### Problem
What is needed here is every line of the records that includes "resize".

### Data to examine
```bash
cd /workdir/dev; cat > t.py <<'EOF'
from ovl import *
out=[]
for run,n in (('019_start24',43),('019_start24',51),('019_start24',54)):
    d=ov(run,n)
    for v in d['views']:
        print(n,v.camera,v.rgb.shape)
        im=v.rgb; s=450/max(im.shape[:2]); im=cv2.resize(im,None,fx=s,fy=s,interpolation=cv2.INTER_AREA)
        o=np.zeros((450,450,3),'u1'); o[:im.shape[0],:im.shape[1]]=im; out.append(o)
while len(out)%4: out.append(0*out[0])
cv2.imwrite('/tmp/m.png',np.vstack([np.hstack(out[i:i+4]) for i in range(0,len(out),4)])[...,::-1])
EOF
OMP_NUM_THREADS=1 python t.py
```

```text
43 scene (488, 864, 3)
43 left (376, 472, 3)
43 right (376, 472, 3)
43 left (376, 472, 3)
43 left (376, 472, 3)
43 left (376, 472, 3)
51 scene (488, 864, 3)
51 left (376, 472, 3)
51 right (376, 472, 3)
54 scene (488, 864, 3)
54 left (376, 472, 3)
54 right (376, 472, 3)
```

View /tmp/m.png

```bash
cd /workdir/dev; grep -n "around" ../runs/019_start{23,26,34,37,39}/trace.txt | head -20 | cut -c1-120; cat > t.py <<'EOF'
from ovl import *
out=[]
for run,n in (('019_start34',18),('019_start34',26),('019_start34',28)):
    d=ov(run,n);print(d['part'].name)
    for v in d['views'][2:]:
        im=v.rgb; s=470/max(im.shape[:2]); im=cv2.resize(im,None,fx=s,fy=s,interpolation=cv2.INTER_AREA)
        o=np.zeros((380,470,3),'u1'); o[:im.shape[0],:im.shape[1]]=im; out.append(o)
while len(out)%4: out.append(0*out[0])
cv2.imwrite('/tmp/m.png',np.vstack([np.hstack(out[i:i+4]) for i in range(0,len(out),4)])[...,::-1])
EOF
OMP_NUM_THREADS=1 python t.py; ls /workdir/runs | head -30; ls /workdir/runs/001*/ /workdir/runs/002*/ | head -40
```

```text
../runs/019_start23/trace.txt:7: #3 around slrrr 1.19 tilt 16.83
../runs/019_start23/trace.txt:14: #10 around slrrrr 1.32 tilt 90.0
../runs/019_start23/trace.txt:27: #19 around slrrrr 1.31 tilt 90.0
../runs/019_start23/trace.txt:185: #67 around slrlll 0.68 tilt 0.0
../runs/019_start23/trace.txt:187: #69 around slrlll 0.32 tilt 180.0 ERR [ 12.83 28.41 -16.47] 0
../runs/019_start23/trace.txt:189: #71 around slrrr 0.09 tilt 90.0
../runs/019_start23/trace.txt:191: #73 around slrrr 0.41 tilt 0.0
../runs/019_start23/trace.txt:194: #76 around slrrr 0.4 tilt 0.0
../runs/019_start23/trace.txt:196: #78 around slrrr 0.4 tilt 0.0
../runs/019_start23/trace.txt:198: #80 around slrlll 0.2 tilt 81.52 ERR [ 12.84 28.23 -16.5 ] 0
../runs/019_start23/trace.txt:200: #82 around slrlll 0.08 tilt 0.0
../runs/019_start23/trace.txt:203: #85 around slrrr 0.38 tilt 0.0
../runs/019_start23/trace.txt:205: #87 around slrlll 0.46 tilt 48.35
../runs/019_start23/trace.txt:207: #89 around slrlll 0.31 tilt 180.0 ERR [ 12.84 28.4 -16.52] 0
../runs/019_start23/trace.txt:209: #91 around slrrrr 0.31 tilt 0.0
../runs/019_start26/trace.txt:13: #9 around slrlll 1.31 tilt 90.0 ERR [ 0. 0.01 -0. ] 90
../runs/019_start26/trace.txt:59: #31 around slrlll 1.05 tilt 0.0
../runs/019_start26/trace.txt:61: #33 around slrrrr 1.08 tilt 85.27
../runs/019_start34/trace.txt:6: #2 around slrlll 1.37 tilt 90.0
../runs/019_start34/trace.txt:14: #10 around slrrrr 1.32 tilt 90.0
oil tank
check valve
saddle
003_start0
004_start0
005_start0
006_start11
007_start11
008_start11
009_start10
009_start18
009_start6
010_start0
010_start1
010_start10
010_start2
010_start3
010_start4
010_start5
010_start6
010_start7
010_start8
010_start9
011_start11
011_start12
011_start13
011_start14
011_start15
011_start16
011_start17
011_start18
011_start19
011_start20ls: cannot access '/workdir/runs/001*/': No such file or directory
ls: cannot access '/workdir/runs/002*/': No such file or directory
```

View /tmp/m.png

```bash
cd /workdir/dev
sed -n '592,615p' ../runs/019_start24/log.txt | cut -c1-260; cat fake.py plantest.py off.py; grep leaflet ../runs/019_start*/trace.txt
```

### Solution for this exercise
        im=v.rgb; s=450/max(im.shape[:2]); im=cv2.resize(im,None,fx=s,fy=s,interpolation=cv2.INTER_AREA)
        im=v.rgb; s=470/max(im.shape[:2]); im=cv2.resize(im,None,fx=s,fy=s,interpolation=cv2.INTER_AREA)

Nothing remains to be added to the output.